120 Ohm resistor between CANH and CANL

3.3v to Vcc1,

0v to all three GND1,

Microcontroller to RXD. Microcontroller watches for changes and if there's any change it lights up a LED and latches it, so it stays lit.

 

I tried the following experiments with 2 dfferent ISO1050:

1) Connect CANH, CANL to an existing CAN bus and take the VCC2 power from it too using LDO (this is isolated from 3.3v). The connection dosen't affect other devices on CAN bus and they keep working.

2) Connect a second 120 Ohm resistor between CANH and CANL. Connect 4.7K resistor between CANH and Vcc2, and 4.7K resistor between CANL and GND2. Take 5v for VCC2 from the same source as 3.3v.

3) Connect a second 120 Ohm resistor between CANH and CANL, and sending pulses through TXD (in hope to get a loop back)

In all of these experiments, RXD never changes and always stays as 3.3v.

Is there something I don't understand, or I just got bad chips?

Thank you.

  • Hi Andrey,

    Try it without the 4.7K pull-up and pull-down resistors on the bus lines. They aren't necessary, and I think this might be affecting your attempted communication. Also, you said you are connecting to an existing bus - are there already termination resistors there? I just want to make sure you aren't double terminating. The transceivers expect to see 120||120 for a total of 60 Ohms differentially.
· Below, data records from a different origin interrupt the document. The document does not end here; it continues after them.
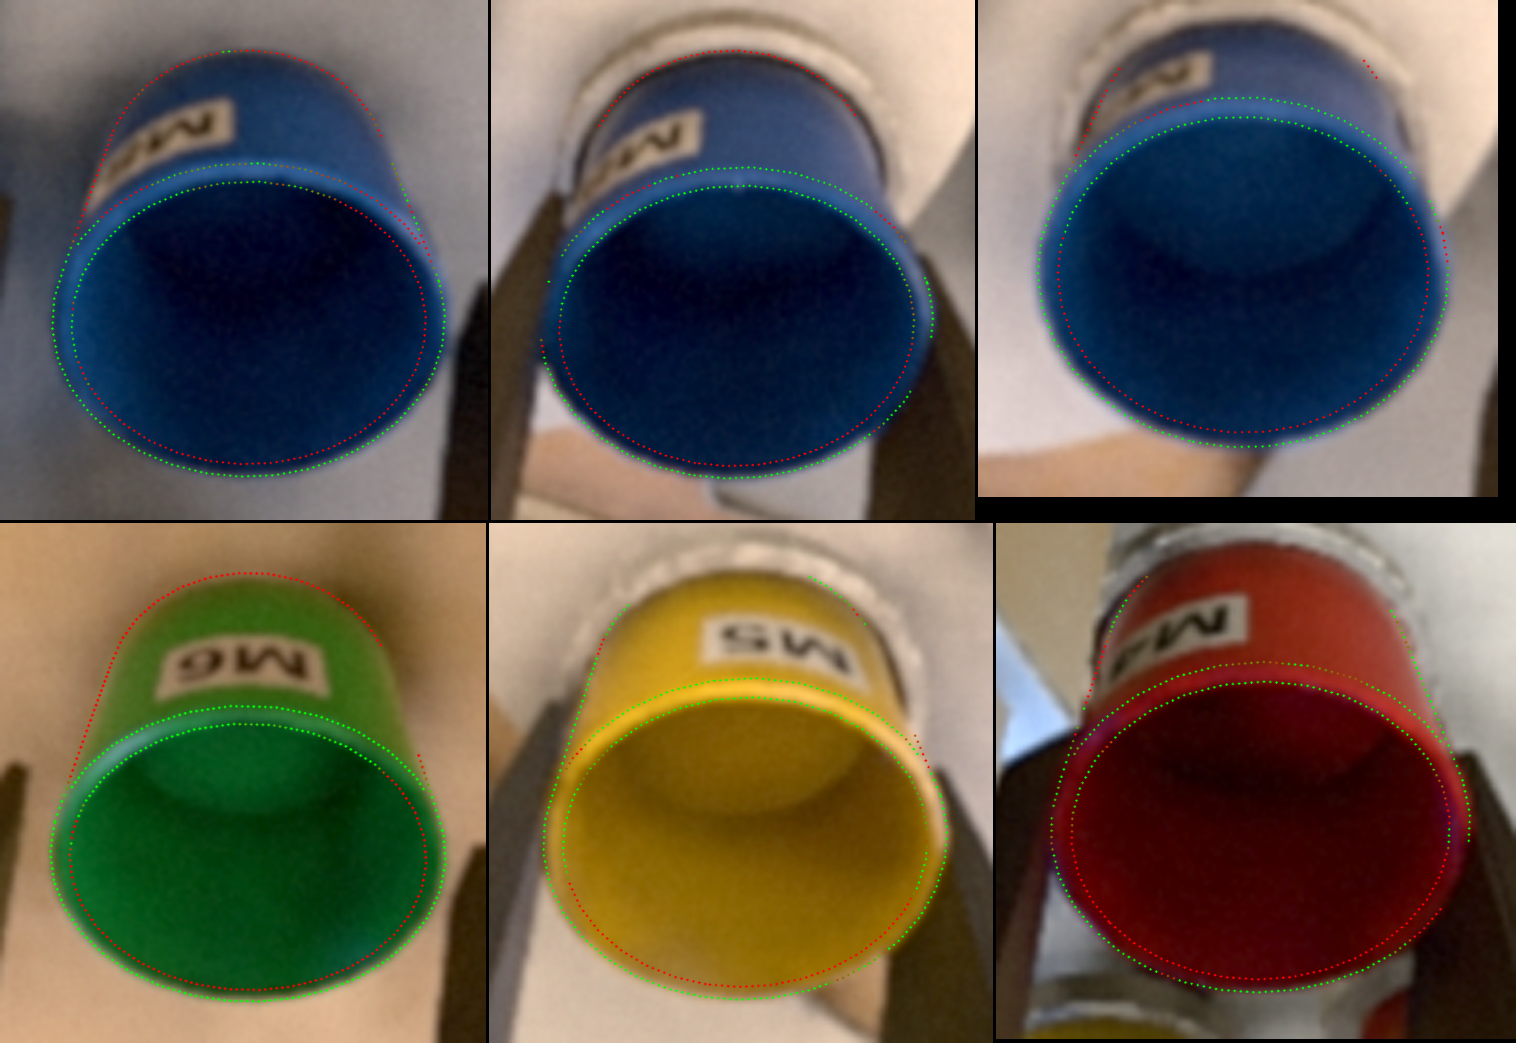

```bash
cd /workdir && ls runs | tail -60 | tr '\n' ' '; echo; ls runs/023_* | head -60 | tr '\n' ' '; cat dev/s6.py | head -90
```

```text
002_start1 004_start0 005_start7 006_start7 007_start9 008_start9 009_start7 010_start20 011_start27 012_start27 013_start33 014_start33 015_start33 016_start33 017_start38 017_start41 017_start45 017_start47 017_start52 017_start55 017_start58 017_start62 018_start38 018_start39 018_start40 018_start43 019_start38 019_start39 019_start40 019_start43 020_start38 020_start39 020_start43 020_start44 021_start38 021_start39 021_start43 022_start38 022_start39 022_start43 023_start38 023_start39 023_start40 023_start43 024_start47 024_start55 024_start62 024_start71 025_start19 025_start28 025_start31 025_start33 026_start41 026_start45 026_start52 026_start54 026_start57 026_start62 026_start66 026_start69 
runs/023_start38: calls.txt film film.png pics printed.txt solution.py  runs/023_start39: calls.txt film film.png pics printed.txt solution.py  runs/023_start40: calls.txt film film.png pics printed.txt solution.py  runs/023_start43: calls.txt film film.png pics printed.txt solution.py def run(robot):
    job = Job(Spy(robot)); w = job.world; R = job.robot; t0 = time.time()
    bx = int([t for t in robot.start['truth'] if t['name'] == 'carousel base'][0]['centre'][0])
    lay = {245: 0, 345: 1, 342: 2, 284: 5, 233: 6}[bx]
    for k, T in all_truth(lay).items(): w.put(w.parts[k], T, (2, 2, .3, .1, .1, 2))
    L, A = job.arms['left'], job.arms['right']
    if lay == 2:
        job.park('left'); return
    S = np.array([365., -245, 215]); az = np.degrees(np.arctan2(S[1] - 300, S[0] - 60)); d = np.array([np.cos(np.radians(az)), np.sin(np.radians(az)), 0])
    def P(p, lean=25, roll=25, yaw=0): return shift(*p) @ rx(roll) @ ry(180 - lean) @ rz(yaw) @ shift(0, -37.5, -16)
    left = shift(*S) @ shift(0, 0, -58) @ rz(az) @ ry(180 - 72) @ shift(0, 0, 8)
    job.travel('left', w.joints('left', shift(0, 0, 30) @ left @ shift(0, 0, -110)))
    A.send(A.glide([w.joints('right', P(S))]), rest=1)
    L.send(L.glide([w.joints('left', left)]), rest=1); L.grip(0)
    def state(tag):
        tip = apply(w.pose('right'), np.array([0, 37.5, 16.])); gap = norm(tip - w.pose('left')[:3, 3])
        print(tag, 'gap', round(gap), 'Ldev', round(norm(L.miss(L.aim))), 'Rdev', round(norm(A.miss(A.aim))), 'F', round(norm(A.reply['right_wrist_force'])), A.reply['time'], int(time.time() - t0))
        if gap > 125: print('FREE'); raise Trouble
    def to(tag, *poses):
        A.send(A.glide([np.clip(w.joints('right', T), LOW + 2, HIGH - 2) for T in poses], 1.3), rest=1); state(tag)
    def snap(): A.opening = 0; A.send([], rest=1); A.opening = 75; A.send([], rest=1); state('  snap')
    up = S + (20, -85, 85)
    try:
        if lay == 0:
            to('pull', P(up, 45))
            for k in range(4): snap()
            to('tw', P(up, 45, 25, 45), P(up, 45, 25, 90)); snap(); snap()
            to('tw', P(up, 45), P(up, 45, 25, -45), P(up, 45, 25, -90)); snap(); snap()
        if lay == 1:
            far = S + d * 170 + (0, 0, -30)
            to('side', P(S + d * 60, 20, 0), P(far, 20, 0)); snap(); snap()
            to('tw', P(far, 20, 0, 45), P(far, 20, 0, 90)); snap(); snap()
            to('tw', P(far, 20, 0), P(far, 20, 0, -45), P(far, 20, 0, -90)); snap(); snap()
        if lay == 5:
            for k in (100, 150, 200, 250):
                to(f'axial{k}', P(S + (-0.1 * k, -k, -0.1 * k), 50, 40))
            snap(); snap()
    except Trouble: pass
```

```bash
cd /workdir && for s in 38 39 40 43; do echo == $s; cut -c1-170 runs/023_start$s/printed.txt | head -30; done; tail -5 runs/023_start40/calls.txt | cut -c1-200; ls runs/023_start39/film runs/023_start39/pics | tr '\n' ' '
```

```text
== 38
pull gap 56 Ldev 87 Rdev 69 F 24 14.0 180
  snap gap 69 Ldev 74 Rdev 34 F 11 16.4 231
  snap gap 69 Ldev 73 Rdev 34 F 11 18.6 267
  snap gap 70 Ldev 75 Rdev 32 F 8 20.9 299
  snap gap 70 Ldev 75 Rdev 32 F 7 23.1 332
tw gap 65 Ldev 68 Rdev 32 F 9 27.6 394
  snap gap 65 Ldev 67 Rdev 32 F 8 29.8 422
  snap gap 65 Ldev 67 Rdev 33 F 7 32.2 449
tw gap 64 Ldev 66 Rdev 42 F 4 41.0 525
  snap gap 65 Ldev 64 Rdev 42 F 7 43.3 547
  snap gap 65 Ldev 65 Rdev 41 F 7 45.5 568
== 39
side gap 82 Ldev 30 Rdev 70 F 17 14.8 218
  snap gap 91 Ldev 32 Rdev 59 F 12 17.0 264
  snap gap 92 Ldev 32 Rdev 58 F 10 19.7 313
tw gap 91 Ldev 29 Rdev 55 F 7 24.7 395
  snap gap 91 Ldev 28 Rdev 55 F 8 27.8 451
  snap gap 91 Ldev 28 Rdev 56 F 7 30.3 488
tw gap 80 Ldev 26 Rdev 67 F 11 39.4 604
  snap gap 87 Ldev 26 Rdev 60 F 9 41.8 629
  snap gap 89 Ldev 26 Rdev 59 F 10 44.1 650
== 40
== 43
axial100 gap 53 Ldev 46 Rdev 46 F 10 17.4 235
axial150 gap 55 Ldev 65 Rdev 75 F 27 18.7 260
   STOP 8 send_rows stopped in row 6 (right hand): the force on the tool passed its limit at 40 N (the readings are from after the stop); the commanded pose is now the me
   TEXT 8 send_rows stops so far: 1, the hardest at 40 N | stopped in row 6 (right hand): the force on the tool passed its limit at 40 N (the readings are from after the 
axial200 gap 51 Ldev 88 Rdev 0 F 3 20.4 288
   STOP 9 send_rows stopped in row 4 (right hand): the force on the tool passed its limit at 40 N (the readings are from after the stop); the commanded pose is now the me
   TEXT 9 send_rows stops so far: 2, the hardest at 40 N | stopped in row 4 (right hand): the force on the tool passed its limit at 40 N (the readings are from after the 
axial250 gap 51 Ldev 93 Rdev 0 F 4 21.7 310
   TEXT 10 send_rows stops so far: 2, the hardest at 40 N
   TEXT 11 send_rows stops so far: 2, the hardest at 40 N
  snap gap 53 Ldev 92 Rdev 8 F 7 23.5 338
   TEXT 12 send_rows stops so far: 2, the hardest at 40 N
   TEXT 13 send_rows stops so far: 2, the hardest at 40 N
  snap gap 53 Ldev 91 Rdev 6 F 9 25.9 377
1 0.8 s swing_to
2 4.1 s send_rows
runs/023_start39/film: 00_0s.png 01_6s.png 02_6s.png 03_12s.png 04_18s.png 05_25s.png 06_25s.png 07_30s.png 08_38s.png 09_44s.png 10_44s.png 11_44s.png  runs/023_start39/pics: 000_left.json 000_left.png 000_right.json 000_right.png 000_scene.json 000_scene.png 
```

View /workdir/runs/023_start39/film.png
    If that doesn't help, can you take an oscilloscope screenshot of CANH, CANL, TXD and RXD? That would be helpful in further debugging.

    Thanks,
    Jason Blackman

  • The ISO1050 has a dominant timeout function. If your input data rate is too low the driver does not get activated. Please try applying a 20 kHz clock to the TXD input and see whether the outputs switch. If it works, reduce clock to 10 kHz. Scott, "the CAN-man" Monroe once calculated a minimum data rate of 16 kbps (8 kHz) or so, but I don't have this information. First let's see what it does when you speed up your input signal. - Regards, Thomas

  • When I connect to the real CAN bus, I use one 120 Ohm resistor, I unplug the terminator, and I plug my circuit instead. When I use my module alone, I use two 120 Ohm resistors. So, in both cases the total resistance is 60 Ohm.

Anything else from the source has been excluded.